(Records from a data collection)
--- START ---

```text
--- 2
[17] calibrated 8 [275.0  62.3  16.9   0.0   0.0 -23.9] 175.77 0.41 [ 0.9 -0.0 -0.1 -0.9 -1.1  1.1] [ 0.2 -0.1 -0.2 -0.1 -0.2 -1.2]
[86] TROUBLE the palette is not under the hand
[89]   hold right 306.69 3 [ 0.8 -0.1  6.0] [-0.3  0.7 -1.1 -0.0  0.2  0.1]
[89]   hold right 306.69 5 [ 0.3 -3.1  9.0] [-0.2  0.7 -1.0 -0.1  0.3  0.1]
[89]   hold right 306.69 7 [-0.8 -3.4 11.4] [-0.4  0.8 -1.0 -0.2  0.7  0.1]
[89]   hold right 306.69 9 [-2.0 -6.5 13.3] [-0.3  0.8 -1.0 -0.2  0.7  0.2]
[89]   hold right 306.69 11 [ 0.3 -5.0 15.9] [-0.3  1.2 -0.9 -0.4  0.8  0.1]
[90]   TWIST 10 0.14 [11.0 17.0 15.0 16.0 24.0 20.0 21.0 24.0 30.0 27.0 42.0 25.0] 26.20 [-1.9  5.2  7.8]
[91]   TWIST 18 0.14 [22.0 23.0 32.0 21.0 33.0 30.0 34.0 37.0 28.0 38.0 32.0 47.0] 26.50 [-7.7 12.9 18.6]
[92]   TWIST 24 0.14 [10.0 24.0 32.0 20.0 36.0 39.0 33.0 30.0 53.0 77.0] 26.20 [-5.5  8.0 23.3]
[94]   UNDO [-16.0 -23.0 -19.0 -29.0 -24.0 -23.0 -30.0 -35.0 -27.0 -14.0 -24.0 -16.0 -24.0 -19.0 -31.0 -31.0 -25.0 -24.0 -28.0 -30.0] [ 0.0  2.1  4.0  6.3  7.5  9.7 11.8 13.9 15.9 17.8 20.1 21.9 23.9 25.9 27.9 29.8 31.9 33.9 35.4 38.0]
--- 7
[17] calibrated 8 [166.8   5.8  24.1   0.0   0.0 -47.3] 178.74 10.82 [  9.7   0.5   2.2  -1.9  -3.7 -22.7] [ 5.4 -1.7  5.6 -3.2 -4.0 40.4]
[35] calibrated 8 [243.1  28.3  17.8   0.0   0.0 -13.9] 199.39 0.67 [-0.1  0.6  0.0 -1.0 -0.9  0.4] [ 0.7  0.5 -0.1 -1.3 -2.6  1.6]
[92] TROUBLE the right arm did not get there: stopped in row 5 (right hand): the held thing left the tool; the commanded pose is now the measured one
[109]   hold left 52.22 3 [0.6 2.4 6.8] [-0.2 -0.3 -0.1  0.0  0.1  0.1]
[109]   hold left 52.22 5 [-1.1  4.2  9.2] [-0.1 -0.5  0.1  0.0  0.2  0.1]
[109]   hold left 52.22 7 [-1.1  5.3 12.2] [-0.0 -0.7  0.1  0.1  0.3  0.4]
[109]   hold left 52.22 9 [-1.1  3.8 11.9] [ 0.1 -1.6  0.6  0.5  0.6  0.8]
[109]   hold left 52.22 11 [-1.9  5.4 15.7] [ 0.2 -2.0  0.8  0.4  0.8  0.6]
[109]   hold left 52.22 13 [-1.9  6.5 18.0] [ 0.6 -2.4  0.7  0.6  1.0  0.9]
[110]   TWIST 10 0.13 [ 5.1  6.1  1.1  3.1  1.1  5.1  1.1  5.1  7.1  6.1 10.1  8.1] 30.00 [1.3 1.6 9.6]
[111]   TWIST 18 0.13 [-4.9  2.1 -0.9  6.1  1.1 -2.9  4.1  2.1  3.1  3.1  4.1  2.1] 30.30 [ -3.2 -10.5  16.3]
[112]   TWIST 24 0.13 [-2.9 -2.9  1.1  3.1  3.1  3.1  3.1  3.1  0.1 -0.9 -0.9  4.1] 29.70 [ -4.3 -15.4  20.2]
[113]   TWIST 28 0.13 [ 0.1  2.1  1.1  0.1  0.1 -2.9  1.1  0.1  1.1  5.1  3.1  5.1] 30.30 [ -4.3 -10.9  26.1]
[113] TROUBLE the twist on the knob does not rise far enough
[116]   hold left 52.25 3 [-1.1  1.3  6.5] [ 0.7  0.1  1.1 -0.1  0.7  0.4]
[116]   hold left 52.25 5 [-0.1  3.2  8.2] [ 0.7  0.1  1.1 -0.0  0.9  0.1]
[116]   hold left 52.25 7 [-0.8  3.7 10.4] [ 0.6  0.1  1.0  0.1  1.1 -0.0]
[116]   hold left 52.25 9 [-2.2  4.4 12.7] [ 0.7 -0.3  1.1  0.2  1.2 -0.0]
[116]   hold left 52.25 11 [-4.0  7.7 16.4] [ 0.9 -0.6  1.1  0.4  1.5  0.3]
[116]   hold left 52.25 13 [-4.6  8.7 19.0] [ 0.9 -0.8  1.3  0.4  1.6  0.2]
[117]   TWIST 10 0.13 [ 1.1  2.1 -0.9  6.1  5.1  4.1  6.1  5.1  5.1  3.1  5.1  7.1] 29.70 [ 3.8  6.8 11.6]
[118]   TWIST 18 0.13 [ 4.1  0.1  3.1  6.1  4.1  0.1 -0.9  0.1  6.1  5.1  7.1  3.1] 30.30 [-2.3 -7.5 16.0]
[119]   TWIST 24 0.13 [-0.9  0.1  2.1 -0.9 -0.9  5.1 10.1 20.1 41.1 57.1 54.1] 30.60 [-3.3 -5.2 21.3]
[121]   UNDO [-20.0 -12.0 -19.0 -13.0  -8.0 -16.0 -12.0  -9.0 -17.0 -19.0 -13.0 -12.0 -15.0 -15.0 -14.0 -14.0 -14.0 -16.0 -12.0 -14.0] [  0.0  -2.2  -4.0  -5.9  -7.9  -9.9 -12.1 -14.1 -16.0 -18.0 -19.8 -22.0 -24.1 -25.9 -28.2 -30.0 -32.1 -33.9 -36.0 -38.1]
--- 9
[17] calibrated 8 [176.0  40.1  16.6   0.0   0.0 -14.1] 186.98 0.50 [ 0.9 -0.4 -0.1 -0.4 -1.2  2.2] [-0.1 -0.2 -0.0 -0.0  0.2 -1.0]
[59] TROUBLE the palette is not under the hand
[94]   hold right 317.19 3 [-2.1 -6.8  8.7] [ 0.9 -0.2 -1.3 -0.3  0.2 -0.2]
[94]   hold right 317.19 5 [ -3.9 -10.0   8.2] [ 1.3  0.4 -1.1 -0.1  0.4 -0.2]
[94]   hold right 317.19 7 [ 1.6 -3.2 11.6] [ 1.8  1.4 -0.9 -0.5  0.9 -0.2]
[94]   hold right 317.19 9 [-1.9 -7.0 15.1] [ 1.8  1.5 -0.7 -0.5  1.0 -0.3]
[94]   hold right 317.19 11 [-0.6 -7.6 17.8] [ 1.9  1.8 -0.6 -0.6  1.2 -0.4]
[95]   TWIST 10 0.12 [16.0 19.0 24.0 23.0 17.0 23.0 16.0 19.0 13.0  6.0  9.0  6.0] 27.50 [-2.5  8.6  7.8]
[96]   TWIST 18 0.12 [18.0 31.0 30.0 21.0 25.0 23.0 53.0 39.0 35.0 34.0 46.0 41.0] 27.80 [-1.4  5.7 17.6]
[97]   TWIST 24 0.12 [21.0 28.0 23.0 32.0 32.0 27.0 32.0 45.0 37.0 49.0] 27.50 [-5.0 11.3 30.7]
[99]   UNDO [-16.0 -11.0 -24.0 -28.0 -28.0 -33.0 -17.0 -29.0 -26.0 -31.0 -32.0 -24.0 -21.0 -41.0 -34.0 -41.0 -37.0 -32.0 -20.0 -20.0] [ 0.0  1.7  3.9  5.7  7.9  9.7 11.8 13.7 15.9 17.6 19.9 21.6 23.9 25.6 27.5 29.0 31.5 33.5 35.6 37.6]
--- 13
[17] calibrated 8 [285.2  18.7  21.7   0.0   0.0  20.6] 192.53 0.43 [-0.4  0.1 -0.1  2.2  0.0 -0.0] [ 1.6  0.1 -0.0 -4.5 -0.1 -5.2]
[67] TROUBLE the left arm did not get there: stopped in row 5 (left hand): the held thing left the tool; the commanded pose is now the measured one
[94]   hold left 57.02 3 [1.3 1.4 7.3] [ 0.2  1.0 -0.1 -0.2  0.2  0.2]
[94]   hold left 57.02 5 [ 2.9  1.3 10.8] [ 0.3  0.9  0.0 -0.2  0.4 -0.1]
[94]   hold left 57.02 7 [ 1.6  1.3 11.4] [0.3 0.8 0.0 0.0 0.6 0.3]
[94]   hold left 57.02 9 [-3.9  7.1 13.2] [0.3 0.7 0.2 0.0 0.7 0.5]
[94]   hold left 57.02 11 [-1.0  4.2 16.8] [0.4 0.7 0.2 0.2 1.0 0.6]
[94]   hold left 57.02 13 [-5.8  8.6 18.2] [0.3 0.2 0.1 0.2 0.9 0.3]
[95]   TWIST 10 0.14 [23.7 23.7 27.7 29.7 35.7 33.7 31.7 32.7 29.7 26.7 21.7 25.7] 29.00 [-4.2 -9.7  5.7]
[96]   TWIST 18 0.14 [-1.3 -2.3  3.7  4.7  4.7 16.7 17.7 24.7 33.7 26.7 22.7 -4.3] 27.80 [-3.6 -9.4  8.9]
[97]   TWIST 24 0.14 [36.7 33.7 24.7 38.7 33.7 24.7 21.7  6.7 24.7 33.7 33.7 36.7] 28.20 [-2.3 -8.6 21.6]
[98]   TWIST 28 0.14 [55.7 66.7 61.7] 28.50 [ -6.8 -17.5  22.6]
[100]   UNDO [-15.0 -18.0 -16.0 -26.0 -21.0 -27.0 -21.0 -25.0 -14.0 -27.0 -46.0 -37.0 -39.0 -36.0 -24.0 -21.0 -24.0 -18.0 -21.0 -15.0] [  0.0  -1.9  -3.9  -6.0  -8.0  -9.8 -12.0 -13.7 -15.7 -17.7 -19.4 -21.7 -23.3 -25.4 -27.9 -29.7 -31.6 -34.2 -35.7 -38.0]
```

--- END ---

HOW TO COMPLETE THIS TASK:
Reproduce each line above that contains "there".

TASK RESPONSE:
[92] TROUBLE the right arm did not get there: stopped in row 5 (right hand): the held thing left the tool; the commanded pose is now the measured one
[67] TROUBLE the left arm did not get there: stopped in row 5 (left hand): the held thing left the tool; the commanded pose is now the measured one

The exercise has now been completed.